What type/area of data makes up "Other" in disk usage?
-
I have roughly 7 GB left on my disk and am looking at either upgrading or cleaning up my existing Cloudron instance. I looked at my disk usage in Cloudron and it shows 11.75 GB of "Other". What does Other refer to exactly? Is "Other" Cloudron-related files still, or is this the rest of the OS? It seems like it's been growing over time so I suspect maybe there's some logs or something filling it up. Later today I'll try to scope that out but for now thought I'd quickly post in here for assistance in case anyone can define "Other" in the disk usage report in Cloudron.
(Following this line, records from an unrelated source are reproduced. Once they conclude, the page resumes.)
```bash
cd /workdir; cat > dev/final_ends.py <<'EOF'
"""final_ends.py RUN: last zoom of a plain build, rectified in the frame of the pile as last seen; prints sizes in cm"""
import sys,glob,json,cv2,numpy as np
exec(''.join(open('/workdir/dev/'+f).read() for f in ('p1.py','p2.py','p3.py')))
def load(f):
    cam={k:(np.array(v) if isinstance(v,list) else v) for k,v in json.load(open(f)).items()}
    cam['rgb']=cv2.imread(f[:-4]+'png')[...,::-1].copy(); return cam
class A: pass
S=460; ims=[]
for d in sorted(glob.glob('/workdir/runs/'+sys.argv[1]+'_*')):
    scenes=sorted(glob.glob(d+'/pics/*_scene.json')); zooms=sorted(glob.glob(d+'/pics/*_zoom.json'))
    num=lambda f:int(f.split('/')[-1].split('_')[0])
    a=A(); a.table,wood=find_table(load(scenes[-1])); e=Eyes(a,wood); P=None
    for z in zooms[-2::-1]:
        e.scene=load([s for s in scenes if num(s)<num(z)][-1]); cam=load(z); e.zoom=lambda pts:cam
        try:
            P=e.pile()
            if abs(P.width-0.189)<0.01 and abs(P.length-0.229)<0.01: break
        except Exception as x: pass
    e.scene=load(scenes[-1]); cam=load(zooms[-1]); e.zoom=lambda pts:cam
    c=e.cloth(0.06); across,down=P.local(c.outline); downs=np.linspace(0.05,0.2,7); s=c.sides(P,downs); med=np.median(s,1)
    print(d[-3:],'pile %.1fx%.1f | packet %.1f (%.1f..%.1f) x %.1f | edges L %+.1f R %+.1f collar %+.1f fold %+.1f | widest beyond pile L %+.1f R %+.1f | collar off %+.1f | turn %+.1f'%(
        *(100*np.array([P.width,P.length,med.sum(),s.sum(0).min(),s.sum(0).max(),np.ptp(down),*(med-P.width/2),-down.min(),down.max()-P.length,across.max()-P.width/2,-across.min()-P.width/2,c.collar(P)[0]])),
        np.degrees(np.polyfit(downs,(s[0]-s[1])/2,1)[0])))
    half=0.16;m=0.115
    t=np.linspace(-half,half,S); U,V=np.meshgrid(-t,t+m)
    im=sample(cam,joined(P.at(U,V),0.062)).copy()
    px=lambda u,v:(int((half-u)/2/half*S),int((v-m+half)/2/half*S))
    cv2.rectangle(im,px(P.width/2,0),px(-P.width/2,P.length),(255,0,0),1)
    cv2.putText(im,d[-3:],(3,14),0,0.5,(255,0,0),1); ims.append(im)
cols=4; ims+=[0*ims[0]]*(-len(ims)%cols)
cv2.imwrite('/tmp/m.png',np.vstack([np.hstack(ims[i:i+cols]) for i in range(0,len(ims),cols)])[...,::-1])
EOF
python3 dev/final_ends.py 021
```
UPDATE #1: It looks like 6 GB are taken up by the /var/lib/docker/overlay2 directory. Any ideas there? Is that supposed to be that large? Is it okay to clean it up somehow?
-
@d19dotca In Cloudron 5, we renamed 'Other' to 'Ubuntu'. The /var/lib/docker is the docker images of the addons (databases) and the apps. The size depends on the apps you have. Is the 6GB output from du -hcs ? Is so, that output is not reliable. Instead, use
docker system df
. Or the Cloudron disk usage graphs should also give the docker images size. In my cloudron which has ~14 apps, the size is 6.12 GB.I noticed that in my cloudron Ubuntu is actually 26.9 GB (!). That seems very high, I will investigate tomorrow why it's so high.
-
@girish said in What type/area of data makes up "Other" in disk usage?:
Have you had any chance to look at it? I realized that my "Ubuntu" is also growing and would like to know why.
-
OK, I found various issues:
- We were using apparent disk size information instead of disk block usage (see du's --apparent-size)
- I have renamed 'Ubuntu' to 'Everything else'. What it means is the rest of the unaccounted space. This includes ubuntu, swap space, other files user has created in other part of the file system etc.
After the changes, the numbers add up.
In my case, what I found was:
- I had a 2GB unused swap on my disk!
- I used to backup to filesystem before. Later I moved to an external disk. I had forgotten to delete the backups on the
/var/backups
. I have put a warning in the backups UI that warns the user that old backups are not deleted by Cloudron. This gave me back another 8GB.
-
Finally, one important bit: by default ext4 will reserve 5% of the disk for the root user. You can see this like so:
root@strawberry:~# tune2fs -l /dev/sda1 | grep Reserved Reserved block count: 1562918 Reserved GDT blocks: 1024 Reserved blocks uid: 0 (user root) Reserved blocks gid: 0 (group root)
1562918 blocks * 4096 block size = ~6GB.
You can reduce the percent to say 2 like this:
tune2fs -m 2 /dev/sda1
Unless you have a big disk, I would leave it at 5%.